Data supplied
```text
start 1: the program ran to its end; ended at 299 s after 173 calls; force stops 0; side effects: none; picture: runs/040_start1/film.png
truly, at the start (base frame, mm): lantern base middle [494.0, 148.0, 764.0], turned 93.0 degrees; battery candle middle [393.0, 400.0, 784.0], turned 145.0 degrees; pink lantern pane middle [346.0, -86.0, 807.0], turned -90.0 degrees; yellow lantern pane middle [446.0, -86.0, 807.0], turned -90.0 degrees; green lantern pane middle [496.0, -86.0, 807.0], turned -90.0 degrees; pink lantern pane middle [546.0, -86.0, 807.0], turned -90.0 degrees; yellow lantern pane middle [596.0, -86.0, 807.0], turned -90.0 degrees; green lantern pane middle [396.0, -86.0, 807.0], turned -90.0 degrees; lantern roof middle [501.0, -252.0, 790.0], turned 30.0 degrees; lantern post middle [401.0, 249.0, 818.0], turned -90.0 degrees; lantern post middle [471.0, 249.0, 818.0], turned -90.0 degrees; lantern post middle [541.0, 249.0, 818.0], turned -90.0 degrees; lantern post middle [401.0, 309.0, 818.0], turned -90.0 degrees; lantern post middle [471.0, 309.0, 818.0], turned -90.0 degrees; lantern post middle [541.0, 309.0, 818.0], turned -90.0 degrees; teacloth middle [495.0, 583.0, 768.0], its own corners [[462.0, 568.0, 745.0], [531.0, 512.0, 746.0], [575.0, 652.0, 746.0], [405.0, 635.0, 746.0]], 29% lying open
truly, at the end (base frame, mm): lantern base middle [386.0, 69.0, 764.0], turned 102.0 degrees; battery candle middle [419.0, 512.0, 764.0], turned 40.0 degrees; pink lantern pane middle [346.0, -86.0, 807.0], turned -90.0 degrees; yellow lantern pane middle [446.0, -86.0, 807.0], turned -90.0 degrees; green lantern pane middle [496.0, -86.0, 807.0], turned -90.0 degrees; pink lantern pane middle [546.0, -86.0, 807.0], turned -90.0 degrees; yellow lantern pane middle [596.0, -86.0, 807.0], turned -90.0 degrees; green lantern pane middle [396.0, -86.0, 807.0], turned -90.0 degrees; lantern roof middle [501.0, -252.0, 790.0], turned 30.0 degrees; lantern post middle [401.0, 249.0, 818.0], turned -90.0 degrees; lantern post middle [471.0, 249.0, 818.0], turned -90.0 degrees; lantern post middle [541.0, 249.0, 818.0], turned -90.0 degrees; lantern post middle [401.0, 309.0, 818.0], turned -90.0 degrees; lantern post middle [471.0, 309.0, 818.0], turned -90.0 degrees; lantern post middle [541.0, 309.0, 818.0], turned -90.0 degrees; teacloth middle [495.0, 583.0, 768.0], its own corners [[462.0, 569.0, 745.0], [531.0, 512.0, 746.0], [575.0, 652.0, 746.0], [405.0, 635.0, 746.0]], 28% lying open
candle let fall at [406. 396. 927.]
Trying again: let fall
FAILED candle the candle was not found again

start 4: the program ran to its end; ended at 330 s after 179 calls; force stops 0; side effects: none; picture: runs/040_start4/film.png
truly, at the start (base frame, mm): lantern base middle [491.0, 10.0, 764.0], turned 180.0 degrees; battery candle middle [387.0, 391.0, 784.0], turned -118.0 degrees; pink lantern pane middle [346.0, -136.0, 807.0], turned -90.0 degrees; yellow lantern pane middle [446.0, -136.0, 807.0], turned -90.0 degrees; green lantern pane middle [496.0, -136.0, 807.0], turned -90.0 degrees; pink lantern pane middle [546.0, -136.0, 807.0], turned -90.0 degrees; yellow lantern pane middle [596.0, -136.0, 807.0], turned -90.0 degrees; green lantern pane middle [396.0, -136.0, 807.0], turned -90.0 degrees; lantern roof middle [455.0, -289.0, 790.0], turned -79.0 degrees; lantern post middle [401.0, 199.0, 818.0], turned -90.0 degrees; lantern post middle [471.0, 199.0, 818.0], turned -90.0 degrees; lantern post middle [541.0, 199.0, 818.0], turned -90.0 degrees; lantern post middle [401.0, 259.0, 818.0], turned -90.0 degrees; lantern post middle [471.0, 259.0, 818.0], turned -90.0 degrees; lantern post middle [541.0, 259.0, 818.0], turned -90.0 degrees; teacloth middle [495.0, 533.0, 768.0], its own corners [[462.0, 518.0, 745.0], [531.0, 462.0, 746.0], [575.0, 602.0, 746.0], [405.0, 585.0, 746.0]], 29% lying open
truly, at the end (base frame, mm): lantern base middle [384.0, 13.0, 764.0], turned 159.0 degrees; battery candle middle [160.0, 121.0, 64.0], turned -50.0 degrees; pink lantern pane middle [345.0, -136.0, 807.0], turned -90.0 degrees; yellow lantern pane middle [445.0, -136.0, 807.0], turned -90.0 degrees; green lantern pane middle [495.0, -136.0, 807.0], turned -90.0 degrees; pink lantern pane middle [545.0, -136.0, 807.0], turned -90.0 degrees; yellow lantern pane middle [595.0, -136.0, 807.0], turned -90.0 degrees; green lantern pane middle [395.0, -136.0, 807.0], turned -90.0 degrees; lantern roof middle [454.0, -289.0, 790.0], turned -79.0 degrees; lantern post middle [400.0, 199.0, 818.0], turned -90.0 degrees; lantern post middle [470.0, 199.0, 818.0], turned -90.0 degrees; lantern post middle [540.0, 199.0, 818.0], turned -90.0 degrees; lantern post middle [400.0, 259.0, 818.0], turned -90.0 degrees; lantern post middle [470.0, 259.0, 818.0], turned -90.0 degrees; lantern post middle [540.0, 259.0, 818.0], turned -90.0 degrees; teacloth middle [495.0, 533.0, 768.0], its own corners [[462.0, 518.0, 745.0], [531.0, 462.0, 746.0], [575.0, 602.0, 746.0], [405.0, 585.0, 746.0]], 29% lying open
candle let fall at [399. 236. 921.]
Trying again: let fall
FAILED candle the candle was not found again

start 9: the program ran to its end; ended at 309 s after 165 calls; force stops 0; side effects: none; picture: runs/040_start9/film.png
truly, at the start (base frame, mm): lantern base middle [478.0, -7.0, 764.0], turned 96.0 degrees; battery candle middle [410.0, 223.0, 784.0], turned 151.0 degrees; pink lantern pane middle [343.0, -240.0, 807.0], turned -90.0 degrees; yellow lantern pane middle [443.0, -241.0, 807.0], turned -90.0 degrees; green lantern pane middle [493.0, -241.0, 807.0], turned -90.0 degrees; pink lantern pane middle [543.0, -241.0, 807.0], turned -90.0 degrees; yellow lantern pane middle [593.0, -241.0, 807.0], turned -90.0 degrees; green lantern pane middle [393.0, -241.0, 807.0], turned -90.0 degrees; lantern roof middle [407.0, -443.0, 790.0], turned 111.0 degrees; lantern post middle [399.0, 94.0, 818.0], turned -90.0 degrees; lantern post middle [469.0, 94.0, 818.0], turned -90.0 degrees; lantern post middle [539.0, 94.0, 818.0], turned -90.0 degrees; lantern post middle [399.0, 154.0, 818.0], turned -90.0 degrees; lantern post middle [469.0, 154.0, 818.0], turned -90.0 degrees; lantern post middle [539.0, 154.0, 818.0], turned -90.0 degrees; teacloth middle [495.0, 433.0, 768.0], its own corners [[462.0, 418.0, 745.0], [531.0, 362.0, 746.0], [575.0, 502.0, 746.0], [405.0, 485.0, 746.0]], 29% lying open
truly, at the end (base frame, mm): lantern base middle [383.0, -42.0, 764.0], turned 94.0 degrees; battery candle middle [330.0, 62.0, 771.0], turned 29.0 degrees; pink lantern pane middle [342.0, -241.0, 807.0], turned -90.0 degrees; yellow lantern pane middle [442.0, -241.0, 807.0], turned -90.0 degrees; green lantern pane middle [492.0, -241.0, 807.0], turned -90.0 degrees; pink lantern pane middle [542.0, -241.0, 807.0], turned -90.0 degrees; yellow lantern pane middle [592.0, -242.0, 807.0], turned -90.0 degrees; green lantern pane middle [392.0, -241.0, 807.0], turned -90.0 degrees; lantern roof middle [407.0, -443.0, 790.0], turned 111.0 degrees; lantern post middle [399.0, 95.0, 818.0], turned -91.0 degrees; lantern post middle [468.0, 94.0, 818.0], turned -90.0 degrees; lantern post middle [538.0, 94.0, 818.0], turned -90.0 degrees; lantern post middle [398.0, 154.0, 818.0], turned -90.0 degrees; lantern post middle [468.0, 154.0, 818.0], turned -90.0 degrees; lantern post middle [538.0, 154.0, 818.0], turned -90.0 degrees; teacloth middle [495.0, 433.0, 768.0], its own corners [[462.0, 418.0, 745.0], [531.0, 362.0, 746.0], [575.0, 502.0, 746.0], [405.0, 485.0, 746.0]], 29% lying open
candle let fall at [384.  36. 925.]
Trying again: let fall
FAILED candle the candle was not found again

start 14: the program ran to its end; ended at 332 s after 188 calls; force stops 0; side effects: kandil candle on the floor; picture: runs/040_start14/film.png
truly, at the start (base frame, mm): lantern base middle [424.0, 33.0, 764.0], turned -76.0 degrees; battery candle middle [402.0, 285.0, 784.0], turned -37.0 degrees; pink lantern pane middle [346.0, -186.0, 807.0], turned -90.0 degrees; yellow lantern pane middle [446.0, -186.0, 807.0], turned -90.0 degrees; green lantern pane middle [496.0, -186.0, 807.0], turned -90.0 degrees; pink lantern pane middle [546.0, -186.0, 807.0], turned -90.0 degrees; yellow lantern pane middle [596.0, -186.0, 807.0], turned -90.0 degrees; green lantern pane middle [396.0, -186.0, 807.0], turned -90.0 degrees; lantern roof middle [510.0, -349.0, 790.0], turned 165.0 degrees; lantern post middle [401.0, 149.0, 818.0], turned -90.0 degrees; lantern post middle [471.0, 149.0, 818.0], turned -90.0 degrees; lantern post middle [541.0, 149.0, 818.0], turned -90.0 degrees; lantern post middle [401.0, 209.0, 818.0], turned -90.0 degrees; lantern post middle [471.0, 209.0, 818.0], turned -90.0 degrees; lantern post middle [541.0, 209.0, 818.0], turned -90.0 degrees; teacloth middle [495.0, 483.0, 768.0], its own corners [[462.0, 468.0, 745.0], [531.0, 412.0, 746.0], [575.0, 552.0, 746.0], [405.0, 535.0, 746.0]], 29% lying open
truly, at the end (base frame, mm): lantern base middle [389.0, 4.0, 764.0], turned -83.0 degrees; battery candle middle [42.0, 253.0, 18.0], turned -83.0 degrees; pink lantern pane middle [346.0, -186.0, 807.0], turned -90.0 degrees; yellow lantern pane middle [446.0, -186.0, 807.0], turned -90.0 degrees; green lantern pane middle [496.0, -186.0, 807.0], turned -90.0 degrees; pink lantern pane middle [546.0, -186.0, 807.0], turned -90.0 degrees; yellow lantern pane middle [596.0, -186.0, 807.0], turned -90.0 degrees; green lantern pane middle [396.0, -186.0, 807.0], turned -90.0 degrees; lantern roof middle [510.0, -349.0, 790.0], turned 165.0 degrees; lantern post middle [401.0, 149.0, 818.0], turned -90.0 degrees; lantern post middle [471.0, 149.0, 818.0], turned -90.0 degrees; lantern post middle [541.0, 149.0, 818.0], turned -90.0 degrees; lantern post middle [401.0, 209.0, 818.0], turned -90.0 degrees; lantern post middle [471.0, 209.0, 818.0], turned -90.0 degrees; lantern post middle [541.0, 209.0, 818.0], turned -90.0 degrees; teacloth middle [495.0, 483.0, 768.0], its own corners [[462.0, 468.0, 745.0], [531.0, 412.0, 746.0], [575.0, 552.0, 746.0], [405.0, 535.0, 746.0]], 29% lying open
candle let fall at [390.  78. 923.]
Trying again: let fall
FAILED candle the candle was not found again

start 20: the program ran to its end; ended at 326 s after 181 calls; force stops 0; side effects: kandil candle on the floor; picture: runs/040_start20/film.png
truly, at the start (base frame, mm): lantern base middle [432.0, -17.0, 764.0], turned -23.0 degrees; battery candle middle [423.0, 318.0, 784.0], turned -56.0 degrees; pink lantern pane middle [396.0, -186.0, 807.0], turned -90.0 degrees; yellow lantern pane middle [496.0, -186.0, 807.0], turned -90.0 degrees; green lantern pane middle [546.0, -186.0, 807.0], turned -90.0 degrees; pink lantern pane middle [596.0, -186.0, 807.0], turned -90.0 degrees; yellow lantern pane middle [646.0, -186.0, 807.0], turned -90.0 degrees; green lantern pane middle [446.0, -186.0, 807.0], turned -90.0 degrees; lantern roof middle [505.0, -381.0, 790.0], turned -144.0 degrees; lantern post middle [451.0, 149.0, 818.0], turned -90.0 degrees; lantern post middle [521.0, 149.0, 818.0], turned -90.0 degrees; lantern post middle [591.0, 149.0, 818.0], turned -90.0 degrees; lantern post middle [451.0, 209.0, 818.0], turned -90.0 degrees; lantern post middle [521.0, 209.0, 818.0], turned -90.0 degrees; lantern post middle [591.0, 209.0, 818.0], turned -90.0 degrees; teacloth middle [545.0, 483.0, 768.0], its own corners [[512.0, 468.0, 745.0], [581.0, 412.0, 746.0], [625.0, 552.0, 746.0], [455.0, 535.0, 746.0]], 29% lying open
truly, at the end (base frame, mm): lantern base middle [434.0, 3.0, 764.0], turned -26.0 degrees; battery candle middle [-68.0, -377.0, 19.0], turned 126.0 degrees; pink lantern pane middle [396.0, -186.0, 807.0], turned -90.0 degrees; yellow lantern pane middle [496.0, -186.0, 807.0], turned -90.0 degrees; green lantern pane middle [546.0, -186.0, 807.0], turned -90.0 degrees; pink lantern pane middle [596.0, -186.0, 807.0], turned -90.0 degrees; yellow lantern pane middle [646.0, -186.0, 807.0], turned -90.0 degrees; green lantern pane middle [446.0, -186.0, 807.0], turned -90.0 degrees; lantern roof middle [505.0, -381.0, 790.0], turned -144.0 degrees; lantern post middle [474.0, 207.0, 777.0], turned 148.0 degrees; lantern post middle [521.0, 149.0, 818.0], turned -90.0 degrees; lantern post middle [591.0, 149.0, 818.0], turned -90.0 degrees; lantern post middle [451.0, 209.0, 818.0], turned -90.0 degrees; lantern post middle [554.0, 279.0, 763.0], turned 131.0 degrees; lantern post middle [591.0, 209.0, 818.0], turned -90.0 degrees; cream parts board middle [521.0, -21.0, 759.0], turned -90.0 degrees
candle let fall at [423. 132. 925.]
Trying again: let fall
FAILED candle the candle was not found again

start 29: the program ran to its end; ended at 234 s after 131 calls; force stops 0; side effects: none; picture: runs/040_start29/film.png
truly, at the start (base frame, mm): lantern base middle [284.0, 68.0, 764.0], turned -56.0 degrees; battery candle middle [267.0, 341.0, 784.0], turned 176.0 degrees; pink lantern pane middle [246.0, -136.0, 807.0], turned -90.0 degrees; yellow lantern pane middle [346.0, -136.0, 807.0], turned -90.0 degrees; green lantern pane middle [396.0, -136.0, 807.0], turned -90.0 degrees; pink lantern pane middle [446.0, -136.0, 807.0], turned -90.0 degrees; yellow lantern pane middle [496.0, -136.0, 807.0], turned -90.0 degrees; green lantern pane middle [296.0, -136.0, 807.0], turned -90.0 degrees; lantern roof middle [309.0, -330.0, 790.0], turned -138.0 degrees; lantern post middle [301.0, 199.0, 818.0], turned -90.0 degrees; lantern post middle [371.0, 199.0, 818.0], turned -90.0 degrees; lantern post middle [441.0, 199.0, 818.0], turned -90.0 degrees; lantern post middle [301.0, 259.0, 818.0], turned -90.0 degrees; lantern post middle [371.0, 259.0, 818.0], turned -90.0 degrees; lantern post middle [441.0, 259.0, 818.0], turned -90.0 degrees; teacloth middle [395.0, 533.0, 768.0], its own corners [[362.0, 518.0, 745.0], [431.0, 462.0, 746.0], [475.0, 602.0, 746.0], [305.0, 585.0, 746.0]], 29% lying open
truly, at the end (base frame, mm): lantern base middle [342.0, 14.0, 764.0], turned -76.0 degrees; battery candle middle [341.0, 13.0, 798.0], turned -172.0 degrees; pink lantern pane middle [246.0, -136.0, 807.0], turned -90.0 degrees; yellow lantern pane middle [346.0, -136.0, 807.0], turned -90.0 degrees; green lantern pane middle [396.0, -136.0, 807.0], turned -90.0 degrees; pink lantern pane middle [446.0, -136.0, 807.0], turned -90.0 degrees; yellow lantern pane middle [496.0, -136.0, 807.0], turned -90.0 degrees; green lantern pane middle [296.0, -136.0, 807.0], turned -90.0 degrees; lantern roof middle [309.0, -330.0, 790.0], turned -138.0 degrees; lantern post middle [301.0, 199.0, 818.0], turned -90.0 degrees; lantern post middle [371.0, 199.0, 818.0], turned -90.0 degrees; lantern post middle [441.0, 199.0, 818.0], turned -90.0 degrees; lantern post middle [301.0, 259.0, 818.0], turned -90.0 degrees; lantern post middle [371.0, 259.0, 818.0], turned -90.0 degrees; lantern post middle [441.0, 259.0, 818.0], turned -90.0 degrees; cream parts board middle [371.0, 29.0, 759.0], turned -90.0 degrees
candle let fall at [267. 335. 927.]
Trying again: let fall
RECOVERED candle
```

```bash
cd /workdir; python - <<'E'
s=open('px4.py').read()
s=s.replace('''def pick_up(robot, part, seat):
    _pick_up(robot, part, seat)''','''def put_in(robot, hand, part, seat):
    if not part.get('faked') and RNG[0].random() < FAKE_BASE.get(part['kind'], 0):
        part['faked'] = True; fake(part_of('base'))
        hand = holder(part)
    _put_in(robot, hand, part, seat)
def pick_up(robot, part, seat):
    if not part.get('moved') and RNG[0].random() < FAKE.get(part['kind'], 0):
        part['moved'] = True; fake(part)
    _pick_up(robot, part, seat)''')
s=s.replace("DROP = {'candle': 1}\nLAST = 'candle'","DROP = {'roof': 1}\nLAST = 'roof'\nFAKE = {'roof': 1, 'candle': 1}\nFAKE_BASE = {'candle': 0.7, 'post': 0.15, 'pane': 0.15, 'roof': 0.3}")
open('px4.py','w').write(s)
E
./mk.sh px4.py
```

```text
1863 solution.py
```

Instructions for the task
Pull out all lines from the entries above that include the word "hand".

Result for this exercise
    _pick_up(robot, part, seat)''','''def put_in(robot, hand, part, seat):
        hand = holder(part)
    _put_in(robot, hand, part, seat)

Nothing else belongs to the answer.